Sudden Bund yield shift marks potential turning point for German investors

by

There was much talk in the financial press in late January when benchmark German debt yields turned positive for the first time since the onset of the Coronavirus pandemic. Germany's 10-year bond yield is often viewed as a benchmark for borrowing costs across the Eurozone, and a measure of the 'spread' investors in real estate are targeting compared to a 'risk-free' investment.

Yields worldwide on bonds have risen, led by the US, as the spectre of inflation comes back to haunt markets. Eurozone inflation rose to 5% in December, and was even higher in Germany, the highest since the introduction of the euro two decades ago.

The Bund's 10-year yield note rose on January 19th as high as 0.013 per cent, a rise of 2 basis points on the day and the highest level since May 2019, reflecting a drop in the price of the debt. In mid-December the Bund yield was registering minus 0.4 per cent. The Bund yield has (at time of REFIRE writing) slipped back temporarily into negative territory again.

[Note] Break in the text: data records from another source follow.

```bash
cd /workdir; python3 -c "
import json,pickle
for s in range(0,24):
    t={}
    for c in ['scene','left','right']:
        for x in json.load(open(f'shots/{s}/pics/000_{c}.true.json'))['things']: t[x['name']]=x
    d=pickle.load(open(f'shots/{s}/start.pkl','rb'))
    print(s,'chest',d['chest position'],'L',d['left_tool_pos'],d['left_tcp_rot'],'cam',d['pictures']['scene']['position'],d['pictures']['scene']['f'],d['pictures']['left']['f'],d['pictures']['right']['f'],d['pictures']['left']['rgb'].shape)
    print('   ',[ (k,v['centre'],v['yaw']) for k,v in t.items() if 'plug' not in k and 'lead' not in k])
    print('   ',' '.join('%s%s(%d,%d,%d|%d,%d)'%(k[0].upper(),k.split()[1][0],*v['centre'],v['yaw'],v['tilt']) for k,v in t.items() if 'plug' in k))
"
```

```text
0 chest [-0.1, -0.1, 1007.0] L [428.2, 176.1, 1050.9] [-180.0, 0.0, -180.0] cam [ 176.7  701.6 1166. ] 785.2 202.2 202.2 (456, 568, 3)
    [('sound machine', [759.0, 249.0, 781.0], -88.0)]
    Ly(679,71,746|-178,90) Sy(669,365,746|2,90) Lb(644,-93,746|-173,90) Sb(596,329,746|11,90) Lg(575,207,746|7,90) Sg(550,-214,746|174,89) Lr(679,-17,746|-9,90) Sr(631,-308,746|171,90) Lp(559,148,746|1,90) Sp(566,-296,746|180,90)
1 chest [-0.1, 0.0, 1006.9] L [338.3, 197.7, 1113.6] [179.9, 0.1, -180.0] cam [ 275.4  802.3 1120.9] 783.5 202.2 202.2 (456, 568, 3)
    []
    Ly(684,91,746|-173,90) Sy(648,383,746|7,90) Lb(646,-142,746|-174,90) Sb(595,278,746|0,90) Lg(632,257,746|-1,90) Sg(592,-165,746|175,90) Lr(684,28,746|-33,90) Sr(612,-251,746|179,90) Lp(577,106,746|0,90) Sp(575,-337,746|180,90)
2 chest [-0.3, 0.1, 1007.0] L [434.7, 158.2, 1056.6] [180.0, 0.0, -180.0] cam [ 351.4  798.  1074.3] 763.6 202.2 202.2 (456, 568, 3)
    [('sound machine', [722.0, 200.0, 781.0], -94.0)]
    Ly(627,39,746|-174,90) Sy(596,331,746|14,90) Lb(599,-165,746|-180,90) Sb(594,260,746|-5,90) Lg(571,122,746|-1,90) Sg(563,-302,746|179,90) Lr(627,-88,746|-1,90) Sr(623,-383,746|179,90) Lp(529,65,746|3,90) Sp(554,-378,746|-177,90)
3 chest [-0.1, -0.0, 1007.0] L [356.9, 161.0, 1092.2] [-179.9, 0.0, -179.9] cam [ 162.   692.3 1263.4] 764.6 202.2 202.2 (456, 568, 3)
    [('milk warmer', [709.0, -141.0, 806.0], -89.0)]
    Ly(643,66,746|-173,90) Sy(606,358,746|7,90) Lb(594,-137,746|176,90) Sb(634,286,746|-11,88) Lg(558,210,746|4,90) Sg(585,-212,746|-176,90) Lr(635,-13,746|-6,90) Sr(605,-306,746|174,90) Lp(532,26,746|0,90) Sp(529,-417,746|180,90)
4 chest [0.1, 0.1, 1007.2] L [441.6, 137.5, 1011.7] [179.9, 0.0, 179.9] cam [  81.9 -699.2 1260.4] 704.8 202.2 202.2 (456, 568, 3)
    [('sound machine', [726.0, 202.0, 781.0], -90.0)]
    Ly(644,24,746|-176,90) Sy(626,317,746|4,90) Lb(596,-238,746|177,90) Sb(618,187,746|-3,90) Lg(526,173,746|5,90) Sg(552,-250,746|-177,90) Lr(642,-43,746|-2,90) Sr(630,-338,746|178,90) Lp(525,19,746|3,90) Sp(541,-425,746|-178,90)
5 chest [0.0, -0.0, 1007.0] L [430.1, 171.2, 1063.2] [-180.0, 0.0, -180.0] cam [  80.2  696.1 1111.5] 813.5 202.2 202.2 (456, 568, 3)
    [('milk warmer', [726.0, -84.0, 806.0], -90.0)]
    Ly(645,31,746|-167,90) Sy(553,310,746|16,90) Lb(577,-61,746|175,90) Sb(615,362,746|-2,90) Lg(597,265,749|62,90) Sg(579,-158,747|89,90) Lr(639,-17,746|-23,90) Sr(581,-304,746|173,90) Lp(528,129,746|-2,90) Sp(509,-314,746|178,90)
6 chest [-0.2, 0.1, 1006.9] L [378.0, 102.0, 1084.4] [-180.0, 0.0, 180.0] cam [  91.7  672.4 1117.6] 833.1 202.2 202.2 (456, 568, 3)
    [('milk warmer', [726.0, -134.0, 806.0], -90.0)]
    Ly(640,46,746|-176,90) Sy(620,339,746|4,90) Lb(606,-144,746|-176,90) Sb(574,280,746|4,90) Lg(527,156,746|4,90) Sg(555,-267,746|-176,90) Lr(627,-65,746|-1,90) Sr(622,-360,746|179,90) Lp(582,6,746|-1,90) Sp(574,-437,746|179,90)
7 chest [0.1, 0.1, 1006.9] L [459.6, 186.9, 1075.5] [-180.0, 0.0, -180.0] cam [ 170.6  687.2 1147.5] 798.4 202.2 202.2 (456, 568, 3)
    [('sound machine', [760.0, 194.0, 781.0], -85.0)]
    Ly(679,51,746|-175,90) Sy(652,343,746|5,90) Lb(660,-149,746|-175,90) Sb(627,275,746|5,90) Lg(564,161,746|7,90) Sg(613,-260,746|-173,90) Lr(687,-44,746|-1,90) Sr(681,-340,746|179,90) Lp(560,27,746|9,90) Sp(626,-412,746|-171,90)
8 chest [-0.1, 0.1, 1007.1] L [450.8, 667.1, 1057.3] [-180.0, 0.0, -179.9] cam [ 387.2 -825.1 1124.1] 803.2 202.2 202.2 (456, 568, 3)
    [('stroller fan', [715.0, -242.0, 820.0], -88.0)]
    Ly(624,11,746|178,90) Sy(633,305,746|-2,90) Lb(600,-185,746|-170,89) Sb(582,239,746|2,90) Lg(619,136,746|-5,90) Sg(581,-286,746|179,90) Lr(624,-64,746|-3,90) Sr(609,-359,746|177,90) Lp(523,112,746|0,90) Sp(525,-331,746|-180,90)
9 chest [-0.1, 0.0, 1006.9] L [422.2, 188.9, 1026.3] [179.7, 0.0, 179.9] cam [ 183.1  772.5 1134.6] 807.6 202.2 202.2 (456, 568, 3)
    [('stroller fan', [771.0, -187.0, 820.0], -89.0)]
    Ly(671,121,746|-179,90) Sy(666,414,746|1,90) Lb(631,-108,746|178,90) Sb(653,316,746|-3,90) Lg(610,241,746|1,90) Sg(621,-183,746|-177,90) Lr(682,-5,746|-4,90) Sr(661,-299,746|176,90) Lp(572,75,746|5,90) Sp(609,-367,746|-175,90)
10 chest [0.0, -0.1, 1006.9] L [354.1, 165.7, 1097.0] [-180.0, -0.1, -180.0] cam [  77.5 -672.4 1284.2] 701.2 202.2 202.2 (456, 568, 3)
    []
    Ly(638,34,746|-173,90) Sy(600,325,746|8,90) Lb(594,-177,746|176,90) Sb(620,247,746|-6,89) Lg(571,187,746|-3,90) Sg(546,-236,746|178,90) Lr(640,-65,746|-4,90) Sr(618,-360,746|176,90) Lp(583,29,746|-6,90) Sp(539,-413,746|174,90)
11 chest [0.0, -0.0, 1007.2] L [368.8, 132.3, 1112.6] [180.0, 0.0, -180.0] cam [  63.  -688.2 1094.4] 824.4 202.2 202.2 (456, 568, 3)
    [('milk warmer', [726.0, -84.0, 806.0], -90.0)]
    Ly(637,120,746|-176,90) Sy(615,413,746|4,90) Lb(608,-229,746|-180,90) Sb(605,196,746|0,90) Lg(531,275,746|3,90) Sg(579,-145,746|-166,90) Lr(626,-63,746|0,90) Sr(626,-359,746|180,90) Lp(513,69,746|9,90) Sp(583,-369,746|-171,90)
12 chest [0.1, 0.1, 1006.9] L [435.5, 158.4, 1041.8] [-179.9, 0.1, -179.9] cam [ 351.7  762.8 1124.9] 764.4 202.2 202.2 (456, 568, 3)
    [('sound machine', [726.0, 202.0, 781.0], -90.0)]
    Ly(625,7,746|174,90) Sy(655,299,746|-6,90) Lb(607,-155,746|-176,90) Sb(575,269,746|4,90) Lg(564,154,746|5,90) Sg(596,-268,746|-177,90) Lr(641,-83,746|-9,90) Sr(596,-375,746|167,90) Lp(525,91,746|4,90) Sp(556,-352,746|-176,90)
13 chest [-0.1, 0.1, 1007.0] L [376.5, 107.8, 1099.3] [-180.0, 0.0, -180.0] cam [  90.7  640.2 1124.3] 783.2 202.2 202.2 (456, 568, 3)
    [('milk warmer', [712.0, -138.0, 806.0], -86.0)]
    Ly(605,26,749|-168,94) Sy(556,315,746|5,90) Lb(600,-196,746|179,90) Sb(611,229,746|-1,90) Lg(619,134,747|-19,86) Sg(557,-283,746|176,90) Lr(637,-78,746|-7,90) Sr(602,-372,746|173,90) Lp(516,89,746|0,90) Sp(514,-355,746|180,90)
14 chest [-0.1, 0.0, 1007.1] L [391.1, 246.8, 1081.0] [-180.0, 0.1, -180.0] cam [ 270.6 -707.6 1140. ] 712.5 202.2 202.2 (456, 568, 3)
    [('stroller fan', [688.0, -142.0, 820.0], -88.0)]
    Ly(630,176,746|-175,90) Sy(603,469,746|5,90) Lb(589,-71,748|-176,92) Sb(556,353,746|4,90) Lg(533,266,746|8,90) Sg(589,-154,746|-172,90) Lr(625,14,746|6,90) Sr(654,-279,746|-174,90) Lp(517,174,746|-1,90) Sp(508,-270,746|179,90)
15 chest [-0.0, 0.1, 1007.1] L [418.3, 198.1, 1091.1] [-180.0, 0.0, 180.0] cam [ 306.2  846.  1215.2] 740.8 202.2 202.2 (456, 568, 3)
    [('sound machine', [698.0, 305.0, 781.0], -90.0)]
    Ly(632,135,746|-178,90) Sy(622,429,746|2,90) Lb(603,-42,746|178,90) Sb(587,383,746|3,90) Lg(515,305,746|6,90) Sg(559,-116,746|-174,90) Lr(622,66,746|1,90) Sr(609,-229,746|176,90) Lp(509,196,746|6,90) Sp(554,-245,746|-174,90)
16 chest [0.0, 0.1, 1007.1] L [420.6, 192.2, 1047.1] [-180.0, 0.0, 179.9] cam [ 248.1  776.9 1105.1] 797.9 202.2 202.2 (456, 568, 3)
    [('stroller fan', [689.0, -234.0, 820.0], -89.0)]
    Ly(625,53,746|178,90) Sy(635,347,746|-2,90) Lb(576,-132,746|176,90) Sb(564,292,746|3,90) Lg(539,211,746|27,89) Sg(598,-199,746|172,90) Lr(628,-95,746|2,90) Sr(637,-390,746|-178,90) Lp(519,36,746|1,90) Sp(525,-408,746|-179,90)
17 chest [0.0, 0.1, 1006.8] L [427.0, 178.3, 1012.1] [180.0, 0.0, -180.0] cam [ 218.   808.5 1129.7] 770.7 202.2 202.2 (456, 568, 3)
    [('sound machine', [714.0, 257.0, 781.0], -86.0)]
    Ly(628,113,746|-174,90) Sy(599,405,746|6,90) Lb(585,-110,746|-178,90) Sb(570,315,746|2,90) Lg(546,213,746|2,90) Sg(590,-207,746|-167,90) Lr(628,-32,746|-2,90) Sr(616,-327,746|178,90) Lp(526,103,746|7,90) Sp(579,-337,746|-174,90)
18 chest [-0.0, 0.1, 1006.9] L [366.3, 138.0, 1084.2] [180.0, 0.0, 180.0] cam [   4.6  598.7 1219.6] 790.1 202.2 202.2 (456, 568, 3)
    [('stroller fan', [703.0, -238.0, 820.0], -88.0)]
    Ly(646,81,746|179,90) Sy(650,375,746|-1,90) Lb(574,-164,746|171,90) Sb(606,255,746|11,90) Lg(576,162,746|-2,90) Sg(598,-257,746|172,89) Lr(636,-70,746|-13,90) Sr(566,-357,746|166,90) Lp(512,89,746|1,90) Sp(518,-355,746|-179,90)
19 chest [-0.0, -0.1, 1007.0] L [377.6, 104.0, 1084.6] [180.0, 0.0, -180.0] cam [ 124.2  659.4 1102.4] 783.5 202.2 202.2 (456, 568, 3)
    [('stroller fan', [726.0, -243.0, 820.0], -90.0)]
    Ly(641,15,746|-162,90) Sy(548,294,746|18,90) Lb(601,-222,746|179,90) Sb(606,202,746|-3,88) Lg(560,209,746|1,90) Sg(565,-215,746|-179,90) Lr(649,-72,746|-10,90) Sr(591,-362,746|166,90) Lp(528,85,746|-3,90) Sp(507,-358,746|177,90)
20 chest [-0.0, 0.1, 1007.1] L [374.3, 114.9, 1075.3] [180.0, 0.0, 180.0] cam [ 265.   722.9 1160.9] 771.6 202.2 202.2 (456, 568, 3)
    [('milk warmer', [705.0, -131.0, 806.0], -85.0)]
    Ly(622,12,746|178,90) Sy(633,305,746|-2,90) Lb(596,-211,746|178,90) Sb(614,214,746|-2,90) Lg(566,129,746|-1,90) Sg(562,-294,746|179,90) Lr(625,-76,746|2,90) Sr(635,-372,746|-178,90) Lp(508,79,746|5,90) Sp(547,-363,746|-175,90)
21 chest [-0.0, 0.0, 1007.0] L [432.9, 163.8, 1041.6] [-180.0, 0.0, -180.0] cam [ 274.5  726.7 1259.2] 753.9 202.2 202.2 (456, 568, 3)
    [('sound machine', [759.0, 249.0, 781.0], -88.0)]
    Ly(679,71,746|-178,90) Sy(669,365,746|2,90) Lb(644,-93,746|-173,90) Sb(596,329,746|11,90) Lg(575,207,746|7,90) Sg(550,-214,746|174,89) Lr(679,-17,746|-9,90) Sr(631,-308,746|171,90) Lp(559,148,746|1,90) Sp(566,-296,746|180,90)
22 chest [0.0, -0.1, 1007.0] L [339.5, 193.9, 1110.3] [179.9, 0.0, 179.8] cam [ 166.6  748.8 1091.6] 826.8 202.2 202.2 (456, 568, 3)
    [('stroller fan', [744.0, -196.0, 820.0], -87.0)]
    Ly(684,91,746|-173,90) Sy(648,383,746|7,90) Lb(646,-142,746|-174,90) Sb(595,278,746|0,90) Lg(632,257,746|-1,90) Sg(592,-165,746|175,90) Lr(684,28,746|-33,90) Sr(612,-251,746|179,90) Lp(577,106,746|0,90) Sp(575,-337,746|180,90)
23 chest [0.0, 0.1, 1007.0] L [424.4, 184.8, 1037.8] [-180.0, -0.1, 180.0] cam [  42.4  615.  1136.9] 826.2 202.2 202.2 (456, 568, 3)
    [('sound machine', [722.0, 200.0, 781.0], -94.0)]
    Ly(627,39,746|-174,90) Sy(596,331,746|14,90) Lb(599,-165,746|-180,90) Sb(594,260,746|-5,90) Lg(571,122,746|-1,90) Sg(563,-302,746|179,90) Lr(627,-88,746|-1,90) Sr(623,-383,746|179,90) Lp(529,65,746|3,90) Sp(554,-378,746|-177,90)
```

The German government's 10-year borrowing rate had been negative for nearly three years, with investors prepared to pay for the privilege of lending to the sovereign state for ten years or more. These bond investors have been starved of any positive return since then. The prospect of the European Central Bank slowing down its programme of emergency bond-buying from March onwards and tightening its monetary policy overall, has pushed bond yields higher. In the US, the Fed has also indicated a series of imminent interest rate rises to combat inflation, starting in March, while investors are gaining confidence that there is light at the end of the COVID tunnel.

Germany's economy grew by 2.7% in 2021, according to the Federal Statistics Office, but growth in 2021 was 2% lower than in 2019, showing that the economy has not yet returned to its pre-pandemic levels.

So, what are the implications of this for real estate investors?

Many banks have already raised their interest rates for building finance since the beginning of the year. Michael Neumann, CEO of fintech and mortgage matcher Dr. Klein, believes that the assumption that the Fed will act faster and more energetically than Fed chairman Powell has recently signalled is the motor driving up interest rates in Germany

Dr. Klein's current best interest rate are 0.62% regionally and 0.81% nationally are still very favourable, but Neumann says the time of rock-bottom interest rates is over, and the all-time low of 2020 won't be visited again. And the inflation trajectory is still the big unknown. "If inflation rates do not decline significantly, even though the special effects caused by the pandemic, such as supply bottlenecks, decrease, the pressure on the ECB to review its monetary policy will increase. And if it announces a more restrictive approach, this could make mortgage rates more expensive."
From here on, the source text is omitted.